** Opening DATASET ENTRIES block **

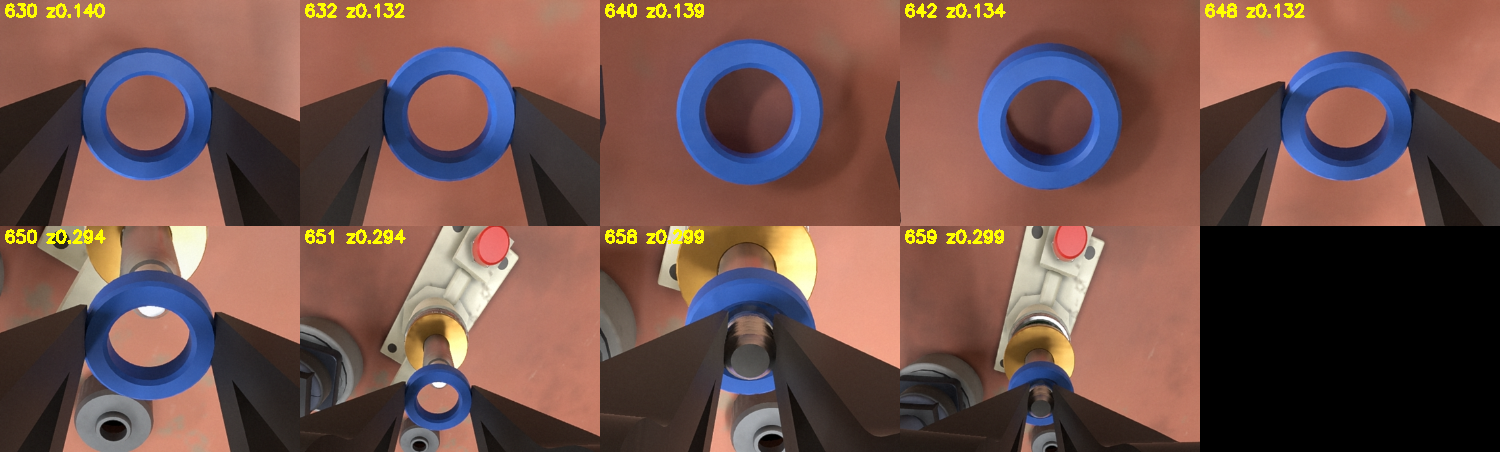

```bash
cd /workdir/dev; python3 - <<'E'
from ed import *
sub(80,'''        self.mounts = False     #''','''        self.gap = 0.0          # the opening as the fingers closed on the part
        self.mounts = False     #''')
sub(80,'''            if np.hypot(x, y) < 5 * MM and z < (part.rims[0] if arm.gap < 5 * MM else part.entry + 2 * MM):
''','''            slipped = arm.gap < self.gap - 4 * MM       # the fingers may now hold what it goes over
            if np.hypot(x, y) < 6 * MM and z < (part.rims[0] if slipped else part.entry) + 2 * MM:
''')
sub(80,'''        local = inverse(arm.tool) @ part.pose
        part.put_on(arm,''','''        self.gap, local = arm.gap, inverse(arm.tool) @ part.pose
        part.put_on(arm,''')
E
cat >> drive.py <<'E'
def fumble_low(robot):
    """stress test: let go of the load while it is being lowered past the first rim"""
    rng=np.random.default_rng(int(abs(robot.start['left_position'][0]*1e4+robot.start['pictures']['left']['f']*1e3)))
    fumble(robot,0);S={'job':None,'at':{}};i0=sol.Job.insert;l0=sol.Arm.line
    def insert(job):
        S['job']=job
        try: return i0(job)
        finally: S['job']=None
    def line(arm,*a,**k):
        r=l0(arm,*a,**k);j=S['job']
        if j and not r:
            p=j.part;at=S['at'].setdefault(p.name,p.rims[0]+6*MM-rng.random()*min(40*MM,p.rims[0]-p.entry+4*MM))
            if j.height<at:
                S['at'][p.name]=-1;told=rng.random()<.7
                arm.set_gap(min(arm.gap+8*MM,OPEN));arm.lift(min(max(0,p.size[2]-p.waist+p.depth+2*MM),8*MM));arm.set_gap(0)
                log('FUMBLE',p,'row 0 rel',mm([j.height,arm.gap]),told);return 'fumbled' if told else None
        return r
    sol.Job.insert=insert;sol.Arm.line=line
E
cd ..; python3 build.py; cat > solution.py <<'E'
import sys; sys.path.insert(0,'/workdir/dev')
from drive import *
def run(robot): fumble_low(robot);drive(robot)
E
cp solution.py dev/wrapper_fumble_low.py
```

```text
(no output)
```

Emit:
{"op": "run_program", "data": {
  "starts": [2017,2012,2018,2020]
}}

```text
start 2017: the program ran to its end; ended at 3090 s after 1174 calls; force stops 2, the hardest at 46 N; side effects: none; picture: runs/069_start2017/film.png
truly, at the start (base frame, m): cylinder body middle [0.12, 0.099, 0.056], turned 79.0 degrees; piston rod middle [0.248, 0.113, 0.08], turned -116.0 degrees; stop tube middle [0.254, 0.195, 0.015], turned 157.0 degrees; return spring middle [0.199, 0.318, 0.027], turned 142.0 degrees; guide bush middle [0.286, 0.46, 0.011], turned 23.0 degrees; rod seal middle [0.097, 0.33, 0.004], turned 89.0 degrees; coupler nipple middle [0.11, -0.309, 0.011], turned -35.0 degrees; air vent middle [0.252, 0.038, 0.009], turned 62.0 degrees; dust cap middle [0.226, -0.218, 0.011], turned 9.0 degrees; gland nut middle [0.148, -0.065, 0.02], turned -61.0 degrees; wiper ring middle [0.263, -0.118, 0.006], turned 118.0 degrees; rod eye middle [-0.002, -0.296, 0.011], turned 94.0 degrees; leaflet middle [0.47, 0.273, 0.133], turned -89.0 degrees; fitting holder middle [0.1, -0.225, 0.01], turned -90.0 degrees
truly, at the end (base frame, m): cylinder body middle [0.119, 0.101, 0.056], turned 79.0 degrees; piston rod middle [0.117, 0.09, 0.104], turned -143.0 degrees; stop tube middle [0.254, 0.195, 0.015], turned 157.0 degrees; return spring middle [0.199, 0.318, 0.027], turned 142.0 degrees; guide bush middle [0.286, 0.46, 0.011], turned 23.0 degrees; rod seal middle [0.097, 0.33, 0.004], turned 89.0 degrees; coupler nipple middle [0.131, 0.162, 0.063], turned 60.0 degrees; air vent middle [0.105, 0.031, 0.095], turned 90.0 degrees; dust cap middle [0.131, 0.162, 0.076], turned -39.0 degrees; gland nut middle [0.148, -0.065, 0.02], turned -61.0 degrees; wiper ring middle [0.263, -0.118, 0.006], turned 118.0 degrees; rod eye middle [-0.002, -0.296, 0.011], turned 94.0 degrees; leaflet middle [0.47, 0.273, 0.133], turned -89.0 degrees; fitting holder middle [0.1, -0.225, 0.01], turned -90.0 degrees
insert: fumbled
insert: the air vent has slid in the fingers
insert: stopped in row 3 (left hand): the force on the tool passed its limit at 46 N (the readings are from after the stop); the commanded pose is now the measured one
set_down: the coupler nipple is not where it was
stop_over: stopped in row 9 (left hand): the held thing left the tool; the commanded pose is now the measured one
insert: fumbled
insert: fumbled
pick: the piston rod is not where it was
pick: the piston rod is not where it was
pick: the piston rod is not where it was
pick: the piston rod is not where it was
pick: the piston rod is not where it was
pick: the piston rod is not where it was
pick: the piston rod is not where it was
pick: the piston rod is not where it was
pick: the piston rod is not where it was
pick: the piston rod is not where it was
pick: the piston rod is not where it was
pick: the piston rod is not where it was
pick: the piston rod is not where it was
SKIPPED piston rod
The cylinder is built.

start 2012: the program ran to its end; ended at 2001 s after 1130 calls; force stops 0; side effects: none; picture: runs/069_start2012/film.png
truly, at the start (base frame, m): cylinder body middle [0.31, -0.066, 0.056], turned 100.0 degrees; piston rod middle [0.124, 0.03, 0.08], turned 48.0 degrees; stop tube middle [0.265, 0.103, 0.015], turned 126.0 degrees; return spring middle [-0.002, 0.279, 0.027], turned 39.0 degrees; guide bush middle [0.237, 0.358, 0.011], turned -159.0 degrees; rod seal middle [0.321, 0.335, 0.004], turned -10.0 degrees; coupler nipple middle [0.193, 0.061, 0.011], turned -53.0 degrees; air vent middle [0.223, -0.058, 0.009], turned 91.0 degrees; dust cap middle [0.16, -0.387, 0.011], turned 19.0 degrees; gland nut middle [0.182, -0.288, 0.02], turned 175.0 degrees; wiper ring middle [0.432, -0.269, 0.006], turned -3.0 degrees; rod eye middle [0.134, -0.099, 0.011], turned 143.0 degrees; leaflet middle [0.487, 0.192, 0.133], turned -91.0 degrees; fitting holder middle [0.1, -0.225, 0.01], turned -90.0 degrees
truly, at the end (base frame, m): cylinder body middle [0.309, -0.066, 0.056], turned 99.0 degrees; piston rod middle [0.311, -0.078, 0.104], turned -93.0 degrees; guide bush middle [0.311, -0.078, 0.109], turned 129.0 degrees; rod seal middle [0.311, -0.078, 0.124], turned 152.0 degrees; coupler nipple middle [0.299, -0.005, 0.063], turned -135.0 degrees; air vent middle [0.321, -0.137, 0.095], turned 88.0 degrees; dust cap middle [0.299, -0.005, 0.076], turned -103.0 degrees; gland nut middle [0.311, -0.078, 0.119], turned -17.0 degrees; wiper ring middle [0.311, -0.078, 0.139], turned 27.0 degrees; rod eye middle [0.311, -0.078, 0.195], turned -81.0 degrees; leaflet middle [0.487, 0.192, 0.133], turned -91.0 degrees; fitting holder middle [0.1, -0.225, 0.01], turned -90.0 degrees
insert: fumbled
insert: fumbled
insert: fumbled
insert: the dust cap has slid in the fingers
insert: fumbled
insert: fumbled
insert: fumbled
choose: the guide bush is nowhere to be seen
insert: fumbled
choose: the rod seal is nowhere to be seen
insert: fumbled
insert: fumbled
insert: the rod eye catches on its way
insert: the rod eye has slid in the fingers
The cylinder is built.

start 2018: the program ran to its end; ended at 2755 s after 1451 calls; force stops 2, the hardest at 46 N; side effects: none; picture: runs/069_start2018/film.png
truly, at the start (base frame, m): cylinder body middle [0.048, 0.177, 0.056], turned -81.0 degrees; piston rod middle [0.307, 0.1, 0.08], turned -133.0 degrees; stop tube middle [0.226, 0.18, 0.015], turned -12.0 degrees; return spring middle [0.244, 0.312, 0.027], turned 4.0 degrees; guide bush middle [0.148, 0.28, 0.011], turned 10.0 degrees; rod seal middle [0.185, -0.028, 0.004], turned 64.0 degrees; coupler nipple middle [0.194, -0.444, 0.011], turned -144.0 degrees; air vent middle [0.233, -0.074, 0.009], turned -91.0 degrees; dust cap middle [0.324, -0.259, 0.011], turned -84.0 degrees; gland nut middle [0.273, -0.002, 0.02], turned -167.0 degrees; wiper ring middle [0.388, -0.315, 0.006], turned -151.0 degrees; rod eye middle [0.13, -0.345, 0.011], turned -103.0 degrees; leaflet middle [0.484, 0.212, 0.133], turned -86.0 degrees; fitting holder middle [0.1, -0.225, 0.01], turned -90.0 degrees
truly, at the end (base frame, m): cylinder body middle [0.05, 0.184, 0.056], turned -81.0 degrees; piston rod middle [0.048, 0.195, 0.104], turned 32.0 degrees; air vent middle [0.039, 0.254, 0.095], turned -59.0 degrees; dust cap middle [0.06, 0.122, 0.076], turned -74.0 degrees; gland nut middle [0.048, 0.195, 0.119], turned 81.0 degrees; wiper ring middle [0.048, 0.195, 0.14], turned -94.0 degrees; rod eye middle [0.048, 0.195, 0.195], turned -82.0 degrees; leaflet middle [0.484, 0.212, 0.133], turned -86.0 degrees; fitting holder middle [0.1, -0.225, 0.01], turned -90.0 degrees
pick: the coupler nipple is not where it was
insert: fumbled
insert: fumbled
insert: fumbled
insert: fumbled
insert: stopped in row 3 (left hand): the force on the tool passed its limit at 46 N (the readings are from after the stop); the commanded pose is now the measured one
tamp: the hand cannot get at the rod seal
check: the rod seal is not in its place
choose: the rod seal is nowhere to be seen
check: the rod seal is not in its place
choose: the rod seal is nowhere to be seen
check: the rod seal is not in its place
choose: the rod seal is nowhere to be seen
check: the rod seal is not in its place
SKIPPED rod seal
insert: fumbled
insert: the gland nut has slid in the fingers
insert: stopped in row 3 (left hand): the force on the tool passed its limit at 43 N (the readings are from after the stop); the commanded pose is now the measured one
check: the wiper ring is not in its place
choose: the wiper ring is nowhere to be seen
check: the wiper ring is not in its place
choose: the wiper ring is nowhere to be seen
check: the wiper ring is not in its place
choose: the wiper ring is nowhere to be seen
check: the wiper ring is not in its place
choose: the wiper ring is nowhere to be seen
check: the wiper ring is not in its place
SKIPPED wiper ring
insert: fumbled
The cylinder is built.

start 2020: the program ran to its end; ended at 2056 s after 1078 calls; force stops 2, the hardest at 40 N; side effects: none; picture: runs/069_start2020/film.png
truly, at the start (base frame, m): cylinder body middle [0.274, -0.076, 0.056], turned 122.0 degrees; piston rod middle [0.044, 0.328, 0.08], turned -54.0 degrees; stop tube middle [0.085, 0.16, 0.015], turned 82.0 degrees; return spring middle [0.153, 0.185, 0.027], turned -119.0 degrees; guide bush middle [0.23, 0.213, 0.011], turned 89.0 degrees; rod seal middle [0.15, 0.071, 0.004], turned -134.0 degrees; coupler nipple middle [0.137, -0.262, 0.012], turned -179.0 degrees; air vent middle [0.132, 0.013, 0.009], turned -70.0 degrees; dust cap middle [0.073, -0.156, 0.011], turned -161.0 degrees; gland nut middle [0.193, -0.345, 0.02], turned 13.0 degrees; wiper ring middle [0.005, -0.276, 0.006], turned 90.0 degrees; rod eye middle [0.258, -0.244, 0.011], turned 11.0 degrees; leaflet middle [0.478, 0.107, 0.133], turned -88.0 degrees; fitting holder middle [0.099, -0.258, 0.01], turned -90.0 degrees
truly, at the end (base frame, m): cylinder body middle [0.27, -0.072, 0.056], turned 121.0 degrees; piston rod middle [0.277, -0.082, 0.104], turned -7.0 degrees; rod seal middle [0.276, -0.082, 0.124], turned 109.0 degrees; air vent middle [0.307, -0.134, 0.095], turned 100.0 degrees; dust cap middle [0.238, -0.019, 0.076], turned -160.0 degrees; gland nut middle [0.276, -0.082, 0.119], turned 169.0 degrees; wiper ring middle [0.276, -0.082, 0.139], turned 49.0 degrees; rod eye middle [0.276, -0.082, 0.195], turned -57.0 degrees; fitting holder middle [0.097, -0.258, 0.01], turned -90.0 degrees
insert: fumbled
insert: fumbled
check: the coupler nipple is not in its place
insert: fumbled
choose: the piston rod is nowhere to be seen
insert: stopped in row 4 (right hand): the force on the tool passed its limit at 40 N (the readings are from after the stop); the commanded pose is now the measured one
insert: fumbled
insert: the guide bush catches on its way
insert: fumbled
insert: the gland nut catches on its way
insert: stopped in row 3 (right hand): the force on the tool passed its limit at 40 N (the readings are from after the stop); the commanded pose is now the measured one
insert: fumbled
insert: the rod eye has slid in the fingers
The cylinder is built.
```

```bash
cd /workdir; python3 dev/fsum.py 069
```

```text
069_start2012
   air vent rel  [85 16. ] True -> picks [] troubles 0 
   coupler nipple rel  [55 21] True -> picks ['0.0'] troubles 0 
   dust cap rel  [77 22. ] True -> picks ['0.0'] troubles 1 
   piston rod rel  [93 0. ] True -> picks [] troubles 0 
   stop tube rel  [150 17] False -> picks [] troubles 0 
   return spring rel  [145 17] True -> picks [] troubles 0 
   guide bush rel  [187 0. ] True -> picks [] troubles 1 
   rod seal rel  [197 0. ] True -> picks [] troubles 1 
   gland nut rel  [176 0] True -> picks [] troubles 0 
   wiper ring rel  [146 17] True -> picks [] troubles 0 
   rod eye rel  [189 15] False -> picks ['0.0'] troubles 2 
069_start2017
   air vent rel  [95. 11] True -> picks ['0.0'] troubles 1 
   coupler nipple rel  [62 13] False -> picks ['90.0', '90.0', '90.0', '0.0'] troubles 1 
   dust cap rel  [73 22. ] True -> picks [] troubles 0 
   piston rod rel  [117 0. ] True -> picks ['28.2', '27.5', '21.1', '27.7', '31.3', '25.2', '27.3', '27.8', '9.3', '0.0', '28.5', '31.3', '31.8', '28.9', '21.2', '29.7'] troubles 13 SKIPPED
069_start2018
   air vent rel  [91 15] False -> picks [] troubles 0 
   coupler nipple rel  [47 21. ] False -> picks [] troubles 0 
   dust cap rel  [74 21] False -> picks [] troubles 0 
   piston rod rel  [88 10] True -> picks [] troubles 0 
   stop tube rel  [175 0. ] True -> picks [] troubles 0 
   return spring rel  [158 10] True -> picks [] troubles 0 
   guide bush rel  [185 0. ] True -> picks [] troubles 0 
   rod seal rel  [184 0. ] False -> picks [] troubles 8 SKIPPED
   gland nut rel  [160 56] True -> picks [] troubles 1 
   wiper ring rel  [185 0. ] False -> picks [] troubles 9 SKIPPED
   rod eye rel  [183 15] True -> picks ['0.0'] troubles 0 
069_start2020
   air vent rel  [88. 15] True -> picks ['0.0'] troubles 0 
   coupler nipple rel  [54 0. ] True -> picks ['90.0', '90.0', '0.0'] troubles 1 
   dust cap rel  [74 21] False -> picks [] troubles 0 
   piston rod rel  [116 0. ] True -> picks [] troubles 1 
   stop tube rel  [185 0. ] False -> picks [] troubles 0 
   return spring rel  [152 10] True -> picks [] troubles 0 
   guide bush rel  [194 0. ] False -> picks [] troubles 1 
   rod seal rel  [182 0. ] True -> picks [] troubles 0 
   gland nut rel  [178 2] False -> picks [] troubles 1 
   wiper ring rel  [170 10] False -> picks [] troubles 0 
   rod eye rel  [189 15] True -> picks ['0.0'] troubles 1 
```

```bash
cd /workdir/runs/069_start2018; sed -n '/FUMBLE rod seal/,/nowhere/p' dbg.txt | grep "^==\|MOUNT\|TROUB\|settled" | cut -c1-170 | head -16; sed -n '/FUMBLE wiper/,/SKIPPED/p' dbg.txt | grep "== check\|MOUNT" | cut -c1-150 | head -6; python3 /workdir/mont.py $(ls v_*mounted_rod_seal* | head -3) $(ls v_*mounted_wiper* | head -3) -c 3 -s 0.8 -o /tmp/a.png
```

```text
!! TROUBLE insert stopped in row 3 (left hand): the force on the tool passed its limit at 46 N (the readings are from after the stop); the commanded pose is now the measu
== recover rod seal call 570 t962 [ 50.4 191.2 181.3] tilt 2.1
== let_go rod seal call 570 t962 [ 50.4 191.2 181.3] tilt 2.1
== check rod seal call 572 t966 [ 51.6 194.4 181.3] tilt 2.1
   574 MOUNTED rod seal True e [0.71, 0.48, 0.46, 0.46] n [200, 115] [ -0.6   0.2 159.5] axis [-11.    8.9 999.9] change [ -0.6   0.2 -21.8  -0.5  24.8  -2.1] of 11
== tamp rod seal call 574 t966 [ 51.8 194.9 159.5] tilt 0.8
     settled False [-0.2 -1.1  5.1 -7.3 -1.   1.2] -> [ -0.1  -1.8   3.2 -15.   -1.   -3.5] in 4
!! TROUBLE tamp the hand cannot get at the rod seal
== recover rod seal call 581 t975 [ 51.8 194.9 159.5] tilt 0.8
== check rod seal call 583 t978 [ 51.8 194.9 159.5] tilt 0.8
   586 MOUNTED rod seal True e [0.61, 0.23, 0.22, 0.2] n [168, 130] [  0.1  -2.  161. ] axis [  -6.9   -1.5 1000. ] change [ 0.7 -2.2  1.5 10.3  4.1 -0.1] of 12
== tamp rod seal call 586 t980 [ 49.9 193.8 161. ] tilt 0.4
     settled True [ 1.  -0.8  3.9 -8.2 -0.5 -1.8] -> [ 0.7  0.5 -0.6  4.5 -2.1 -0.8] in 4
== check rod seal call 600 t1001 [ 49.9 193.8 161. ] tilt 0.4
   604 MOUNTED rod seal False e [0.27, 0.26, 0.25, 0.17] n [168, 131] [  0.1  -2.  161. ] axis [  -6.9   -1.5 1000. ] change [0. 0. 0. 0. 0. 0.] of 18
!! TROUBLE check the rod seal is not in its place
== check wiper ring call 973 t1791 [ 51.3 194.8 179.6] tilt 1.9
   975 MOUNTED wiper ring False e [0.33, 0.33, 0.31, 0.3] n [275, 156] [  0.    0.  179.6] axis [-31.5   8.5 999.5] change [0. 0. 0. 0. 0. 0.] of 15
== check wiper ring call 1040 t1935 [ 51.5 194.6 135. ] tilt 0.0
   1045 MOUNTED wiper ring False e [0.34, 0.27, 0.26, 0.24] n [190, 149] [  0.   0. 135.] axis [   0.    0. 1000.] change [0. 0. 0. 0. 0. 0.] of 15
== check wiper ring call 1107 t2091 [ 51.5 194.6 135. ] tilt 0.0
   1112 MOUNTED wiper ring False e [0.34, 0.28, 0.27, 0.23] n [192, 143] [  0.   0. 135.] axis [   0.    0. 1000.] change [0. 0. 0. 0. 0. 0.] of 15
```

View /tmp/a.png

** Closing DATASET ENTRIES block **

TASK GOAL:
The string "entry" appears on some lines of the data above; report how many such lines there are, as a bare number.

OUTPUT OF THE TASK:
3